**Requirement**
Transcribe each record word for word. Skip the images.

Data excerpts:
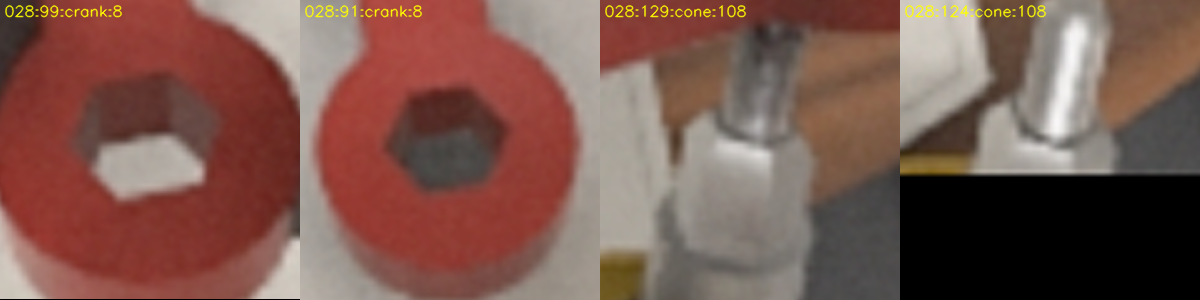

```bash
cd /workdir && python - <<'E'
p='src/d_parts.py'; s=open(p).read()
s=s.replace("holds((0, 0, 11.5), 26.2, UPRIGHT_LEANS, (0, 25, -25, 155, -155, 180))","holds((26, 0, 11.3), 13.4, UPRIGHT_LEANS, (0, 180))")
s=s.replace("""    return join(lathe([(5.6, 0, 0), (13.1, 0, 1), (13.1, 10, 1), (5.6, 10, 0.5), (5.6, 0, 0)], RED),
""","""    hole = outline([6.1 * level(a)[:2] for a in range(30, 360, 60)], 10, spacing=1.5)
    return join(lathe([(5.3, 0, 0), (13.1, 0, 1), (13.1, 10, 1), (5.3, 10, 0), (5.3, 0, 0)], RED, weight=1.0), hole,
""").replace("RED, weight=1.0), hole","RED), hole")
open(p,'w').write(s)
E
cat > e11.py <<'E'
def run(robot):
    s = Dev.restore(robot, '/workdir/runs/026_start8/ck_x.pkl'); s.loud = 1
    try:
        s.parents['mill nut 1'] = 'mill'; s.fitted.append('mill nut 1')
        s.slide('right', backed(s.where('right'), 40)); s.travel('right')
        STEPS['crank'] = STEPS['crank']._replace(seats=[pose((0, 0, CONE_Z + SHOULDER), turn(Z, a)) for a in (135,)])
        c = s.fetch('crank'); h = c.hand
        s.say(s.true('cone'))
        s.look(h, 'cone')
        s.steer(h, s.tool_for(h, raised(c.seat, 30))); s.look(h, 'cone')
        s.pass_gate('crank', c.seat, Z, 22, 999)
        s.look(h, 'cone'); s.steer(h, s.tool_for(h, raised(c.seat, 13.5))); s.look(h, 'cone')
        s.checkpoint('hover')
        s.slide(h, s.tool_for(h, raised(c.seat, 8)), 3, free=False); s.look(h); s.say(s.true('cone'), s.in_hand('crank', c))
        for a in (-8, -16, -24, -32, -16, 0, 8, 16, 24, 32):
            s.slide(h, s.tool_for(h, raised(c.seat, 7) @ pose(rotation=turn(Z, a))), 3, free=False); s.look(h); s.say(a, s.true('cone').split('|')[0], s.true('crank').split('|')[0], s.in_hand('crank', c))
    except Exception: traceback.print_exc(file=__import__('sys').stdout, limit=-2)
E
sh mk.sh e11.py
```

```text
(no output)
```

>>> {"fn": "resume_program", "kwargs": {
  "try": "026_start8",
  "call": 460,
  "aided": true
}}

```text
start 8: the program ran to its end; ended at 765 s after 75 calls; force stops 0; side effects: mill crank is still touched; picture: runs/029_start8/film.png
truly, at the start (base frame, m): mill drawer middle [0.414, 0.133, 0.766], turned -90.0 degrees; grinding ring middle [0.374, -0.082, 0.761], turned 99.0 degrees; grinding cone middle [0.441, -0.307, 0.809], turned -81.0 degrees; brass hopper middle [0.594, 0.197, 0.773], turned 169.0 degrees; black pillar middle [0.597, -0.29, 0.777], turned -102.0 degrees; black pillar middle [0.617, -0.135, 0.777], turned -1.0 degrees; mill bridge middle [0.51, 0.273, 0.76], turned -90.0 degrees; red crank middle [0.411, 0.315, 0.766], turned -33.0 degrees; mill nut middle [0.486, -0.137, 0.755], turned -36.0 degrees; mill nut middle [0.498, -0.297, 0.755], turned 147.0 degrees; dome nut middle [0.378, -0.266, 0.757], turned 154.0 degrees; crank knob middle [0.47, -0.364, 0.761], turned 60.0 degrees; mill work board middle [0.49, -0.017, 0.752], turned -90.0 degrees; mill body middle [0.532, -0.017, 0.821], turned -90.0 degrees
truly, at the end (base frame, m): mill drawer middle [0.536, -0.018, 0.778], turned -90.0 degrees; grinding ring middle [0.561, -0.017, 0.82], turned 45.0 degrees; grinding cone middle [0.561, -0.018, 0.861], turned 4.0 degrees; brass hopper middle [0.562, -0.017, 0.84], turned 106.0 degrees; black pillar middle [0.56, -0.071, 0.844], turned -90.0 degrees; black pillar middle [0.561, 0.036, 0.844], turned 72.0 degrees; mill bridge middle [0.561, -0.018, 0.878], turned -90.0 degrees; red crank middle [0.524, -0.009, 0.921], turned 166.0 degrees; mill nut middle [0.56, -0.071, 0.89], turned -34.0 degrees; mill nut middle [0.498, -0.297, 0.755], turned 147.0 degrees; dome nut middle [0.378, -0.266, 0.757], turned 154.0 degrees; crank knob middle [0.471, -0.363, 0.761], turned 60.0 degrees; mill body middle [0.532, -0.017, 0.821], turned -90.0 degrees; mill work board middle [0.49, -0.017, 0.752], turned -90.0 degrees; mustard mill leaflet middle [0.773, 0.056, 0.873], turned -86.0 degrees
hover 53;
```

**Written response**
```bash
cd /workdir && python - <<'E'
p='src/d_parts.py'; s=open(p).read()
s=s.replace("holds((0, 0, 11.5), 26.2, UPRIGHT_LEANS, (0, 25, -25, 155, -155, 180))","holds((26, 0, 11.3), 13.4, UPRIGHT_LEANS, (0, 180))")
s=s.replace("""    return join(lathe([(5.6, 0, 0), (13.1, 0, 1), (13.1, 10, 1), (5.6, 10, 0.5), (5.6, 0, 0)], RED),
""","""    hole = outline([6.1 * level(a)[:2] for a in range(30, 360, 60)], 10, spacing=1.5)
    return join(lathe([(5.3, 0, 0), (13.1, 0, 1), (13.1, 10, 1), (5.3, 10, 0), (5.3, 0, 0)], RED, weight=1.0), hole,
""").replace("RED, weight=1.0), hole","RED), hole")
open(p,'w').write(s)
E
cat > e11.py <<'E'
def run(robot):
    s = Dev.restore(robot, '/workdir/runs/026_start8/ck_x.pkl'); s.loud = 1
    try:
        s.parents['mill nut 1'] = 'mill'; s.fitted.append('mill nut 1')
        s.slide('right', backed(s.where('right'), 40)); s.travel('right')
        STEPS['crank'] = STEPS['crank']._replace(seats=[pose((0, 0, CONE_Z + SHOULDER), turn(Z, a)) for a in (135,)])
        c = s.fetch('crank'); h = c.hand
        s.say(s.true('cone'))
        s.look(h, 'cone')
        s.steer(h, s.tool_for(h, raised(c.seat, 30))); s.look(h, 'cone')
        s.pass_gate('crank', c.seat, Z, 22, 999)
        s.look(h, 'cone'); s.steer(h, s.tool_for(h, raised(c.seat, 13.5))); s.look(h, 'cone')
        s.checkpoint('hover')
        s.slide(h, s.tool_for(h, raised(c.seat, 8)), 3, free=False); s.look(h); s.say(s.true('cone'), s.in_hand('crank', c))
        for a in (-8, -16, -24, -32, -16, 0, 8, 16, 24, 32):
            s.slide(h, s.tool_for(h, raised(c.seat, 7) @ pose(rotation=turn(Z, a))), 3, free=False); s.look(h); s.say(a, s.true('cone').split('|')[0], s.true('crank').split('|')[0], s.in_hand('crank', c))
    except Exception: traceback.print_exc(file=__import__('sys').stdout, limit=-2)
E
sh mk.sh e11.py
```

```text
(no output)
```

>>> {"fn": "resume_program", "kwargs": {
  "try": "026_start8",
  "call": 460,
  "aided": true
}}

```text
start 8: the program ran to its end; ended at 765 s after 75 calls; force stops 0; side effects: mill crank is still touched; picture: runs/029_start8/film.png
truly, at the start (base frame, m): mill drawer middle [0.414, 0.133, 0.766], turned -90.0 degrees; grinding ring middle [0.374, -0.082, 0.761], turned 99.0 degrees; grinding cone middle [0.441, -0.307, 0.809], turned -81.0 degrees; brass hopper middle [0.594, 0.197, 0.773], turned 169.0 degrees; black pillar middle [0.597, -0.29, 0.777], turned -102.0 degrees; black pillar middle [0.617, -0.135, 0.777], turned -1.0 degrees; mill bridge middle [0.51, 0.273, 0.76], turned -90.0 degrees; red crank middle [0.411, 0.315, 0.766], turned -33.0 degrees; mill nut middle [0.486, -0.137, 0.755], turned -36.0 degrees; mill nut middle [0.498, -0.297, 0.755], turned 147.0 degrees; dome nut middle [0.378, -0.266, 0.757], turned 154.0 degrees; crank knob middle [0.47, -0.364, 0.761], turned 60.0 degrees; mill work board middle [0.49, -0.017, 0.752], turned -90.0 degrees; mill body middle [0.532, -0.017, 0.821], turned -90.0 degrees
truly, at the end (base frame, m): mill drawer middle [0.536, -0.018, 0.778], turned -90.0 degrees; grinding ring middle [0.561, -0.017, 0.82], turned 45.0 degrees; grinding cone middle [0.561, -0.018, 0.861], turned 4.0 degrees; brass hopper middle [0.562, -0.017, 0.84], turned 106.0 degrees; black pillar middle [0.56, -0.071, 0.844], turned -90.0 degrees; black pillar middle [0.561, 0.036, 0.844], turned 72.0 degrees; mill bridge middle [0.561, -0.018, 0.878], turned -90.0 degrees; red crank middle [0.524, -0.009, 0.921], turned 166.0 degrees; mill nut middle [0.56, -0.071, 0.89], turned -34.0 degrees; mill nut middle [0.498, -0.297, 0.755], turned 147.0 degrees; dome nut middle [0.378, -0.266, 0.757], turned 154.0 degrees; crank knob middle [0.471, -0.363, 0.761], turned 60.0 degrees; mill body middle [0.532, -0.017, 0.821], turned -90.0 degrees; mill work board middle [0.49, -0.017, 0.752], turned -90.0 degrees; mustard mill leaflet middle [0.773, 0.056, 0.873], turned -86.0 degrees
hover 53;
```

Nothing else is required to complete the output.